Case Number:Originating Summons No 499 of 2010 (Registrar's Appeal No 300 of 2010)
Decision Date:30 November 2010
Tribunal/Court:High Court
Coram: Lai Siu Chiu J
Counsel Name(s): Nicholas Lazarus (Justicius Law Corporation) for the plaintiff; Boo Moh Cheh (Kurup & Boo) for the first defendant; Philip Fong Yeng Fatt and Justin Chia Tze Yung (Harry Elias Partnership LLP) for the second to fifth defendants.
Parties: Woon Brothers Investments Pte Ltd — Management Corporation Strata Title Plan No 461 and others

30 November 2010

Lai Siu Chiu J:

1       Woon Brothers Investment Pte Ltd (“the plaintiff”) filed Originating Summons No 499 of 2010 (“the OS”) against the management corporation (“the first defendant”) of International Plaza (“the Building”) as well as against Cheong Keng Hooi (“the second defendant”), Cheong Hooi Hong (“the third defendant”) Cheong Sim Lam (“the fourth defendant”) and International Associated Company Pte Ltd (“the fifth defendant”).
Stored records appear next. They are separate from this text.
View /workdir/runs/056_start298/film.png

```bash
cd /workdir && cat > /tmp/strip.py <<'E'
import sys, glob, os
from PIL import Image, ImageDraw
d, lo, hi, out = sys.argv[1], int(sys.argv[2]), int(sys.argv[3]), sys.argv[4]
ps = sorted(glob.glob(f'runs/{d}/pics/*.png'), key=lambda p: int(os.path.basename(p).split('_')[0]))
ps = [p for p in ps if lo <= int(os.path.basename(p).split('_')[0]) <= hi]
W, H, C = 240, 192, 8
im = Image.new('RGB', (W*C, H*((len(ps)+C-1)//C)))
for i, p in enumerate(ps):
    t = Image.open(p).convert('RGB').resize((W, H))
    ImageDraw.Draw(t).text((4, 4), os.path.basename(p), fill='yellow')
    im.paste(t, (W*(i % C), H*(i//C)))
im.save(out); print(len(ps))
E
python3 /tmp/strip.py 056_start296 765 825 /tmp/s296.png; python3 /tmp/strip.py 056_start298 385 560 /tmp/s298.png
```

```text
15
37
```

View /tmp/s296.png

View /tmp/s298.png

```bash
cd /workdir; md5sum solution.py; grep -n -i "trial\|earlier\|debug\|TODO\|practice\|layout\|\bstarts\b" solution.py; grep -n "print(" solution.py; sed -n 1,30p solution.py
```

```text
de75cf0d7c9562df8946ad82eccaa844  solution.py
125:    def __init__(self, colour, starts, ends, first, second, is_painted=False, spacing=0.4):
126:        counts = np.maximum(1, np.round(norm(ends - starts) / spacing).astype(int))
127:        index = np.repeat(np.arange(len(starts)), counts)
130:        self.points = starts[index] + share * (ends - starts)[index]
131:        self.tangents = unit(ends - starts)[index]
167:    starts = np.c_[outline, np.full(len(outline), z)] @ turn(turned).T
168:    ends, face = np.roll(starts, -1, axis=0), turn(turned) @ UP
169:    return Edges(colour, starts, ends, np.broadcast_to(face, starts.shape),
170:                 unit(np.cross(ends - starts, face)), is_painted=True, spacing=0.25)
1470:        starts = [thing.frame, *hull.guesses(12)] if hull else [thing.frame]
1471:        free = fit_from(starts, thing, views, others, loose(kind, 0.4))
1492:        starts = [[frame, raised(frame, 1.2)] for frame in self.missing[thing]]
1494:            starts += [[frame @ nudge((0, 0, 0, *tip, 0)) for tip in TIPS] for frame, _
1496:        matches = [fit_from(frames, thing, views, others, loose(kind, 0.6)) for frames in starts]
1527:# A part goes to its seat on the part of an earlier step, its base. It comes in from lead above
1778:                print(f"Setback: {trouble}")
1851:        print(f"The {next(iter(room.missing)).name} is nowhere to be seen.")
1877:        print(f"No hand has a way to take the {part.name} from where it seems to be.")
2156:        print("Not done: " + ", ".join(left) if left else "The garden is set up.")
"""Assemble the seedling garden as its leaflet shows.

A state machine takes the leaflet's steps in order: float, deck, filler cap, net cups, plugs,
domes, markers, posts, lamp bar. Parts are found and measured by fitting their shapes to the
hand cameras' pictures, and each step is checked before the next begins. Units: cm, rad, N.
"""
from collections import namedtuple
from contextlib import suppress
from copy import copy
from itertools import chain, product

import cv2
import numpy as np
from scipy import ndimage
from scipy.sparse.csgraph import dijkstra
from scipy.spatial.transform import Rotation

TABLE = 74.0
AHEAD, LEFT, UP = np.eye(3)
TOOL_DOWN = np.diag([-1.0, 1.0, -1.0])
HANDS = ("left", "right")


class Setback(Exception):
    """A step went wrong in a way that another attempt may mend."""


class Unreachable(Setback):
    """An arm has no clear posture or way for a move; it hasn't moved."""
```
2       The second to fourth defendants (who are siblings) are council members of the first defendant while the fifth defendant was the developer of the Building. The second defendant is also the chairman of the first defendant. The second and third defendants are also shareholders of the fifth defendant as well as shareholders and directors of two other companies, viz, Seiko Architectural Wall Systems Pte Ltd (“Seiko”) and Tian Teck Realty Pte Ltd (“Tian Teck”). The second defendant is also a shareholder and director of another company called Ka$h International Pte Ltd (“Ka$h”). All three companies feature in the OS.

3       The plaintiff is the subsidiary proprietor of unit #46-15 (“the unit”) in the Building. It sued the defendants in the OS, in particular, the second to fourth defendants, inter alia, for fraud, misappropriation of funds belonging to subsidiary proprietors, failure to act honestly and with reasonable diligence, taking advantage of their positions as council members to gain advantage etc.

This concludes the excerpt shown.